3. Accidents de la circulation

a) L'application de la loi dite « Badinter » du 5 juillet 1985 repose sur l'implication d'un véhicule terrestre à moteur. Un arrêt du 16 juin dernier a permis à la Cour de cassation (Chambre criminelle, La jurisprudence automobile, sept. 2009) de préciser cette notion fondamentale. En l'espèce, un agent de sécurité est renversé par un véhicule qui démarre alors qu'il tente d'en immobiliser le conducteur. Il assigne ce dernier en réparation sur le fondement de la loi de 1985. Il est débouté de ses demandes par les juges du fond au motif que l'accident en cause, provoqué par un véhicule bloqué et donc à l'arrêt, ne constituerait pas un accident de la circulation au sens de la loi précitée. Cette solution est justement censurée par la Cour de cassation qui affirme qu'un véhicule qui heurte un piéton en démarrant est nécessairement impliqué dans l'accident auquel il a contribué. En cas de contact, peu importe que le véhicule concerné soit en mouvement, ou non. Sa participation matérielle à l'accident suffit à établir l'implication.

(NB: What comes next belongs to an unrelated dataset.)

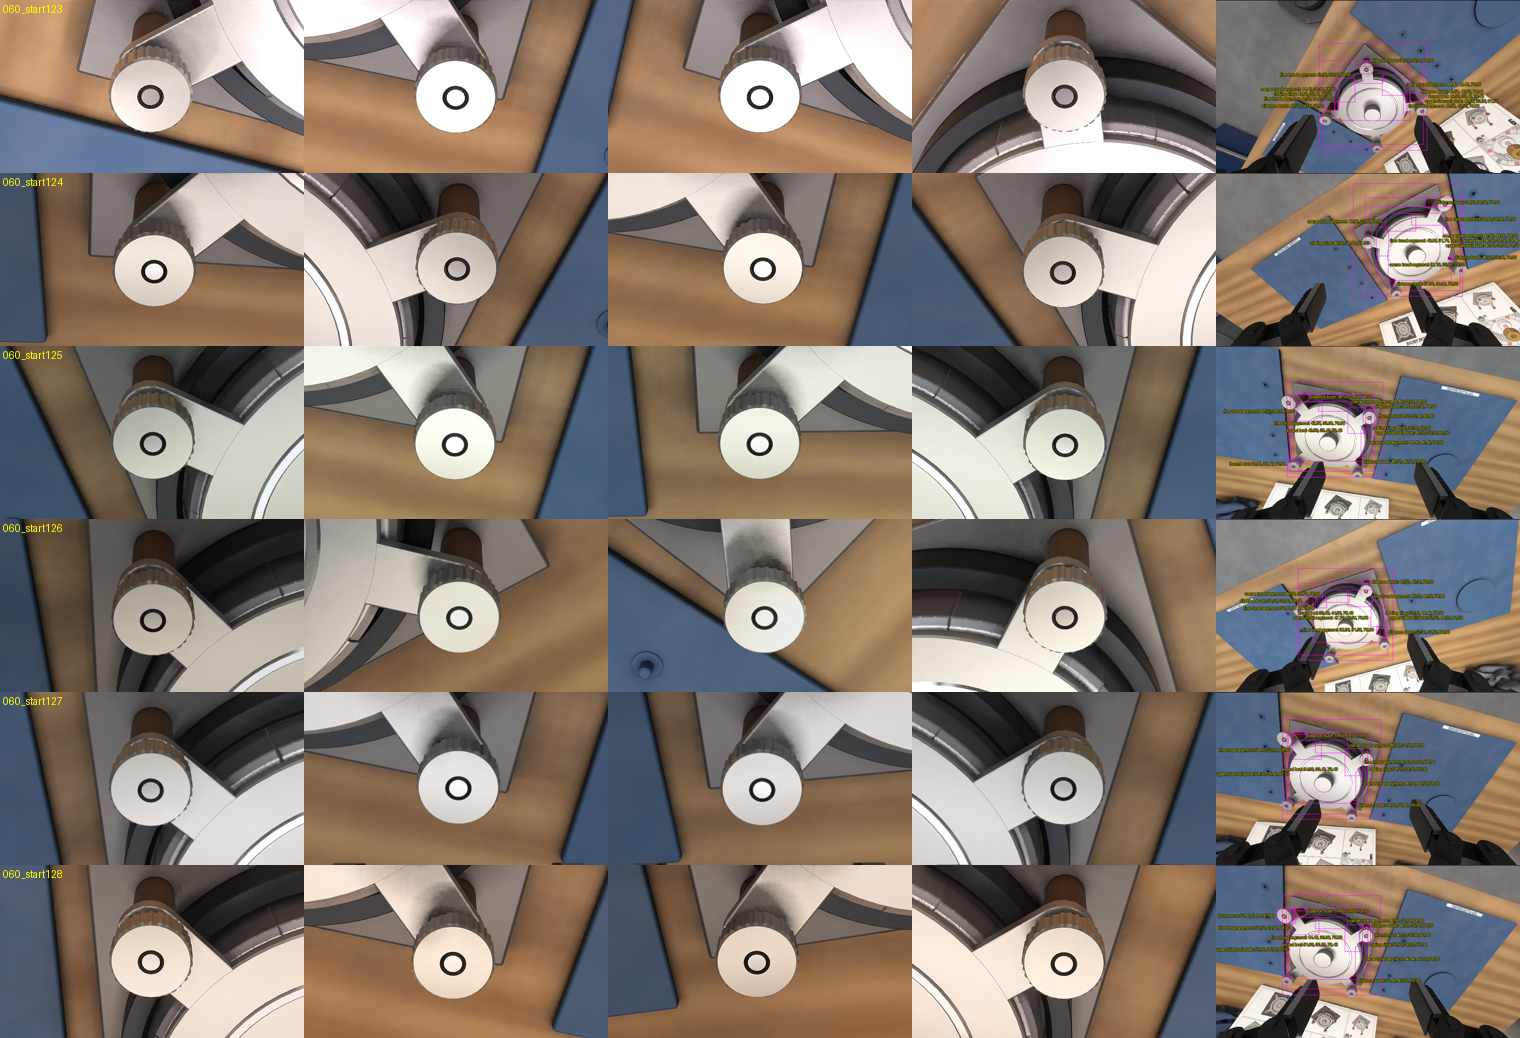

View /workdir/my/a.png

b) En revanche, la Haute Cour est toujours aussi sévère à l'égard du conducteur, victime d'un accident de la circulation. Dans un arrêt du 3 septembre 2009 (2e chambre civile, L'argus de l'assurance, 25 sept. 2009), elle a ainsi refusé, au visa de l'article 4 de la loi du 5 juillet 1985, tout droit à indemnisation au conducteur d'une voiture impliquée dans une collision frontale en lui reprochant de s'être déporté sur la moitié de la chaussée réservée aux véhicules venant en sens inverse. Une réduction dudit droit à indemnisation aurait sans doute pu être prononcée...

4. Droit des assurances

La Juridiction suprême (2e chambre civile, 25 juin 2009, L'argus de l'assurance, 11 sept. 2009) a rappelé une règle souvent méconnue : les polices d'assurance doivent informer l'assuré sur la prescription biennale qui encadre les actions découlant du contrat (réclamation d'indemnités, résiliation...). Si aucune stipulation du contrat ne rappelle ces informations, le délai biennal est inopposable. C'est grâce à ce mécanisme que le souscripteur d'une assurance vie, mécontent du rendement de son contrat depuis la signature d'un avenant modifiant les supports financiers, a pu engager un recours contre son assureur 6 ans après la conclusion dudit avenant.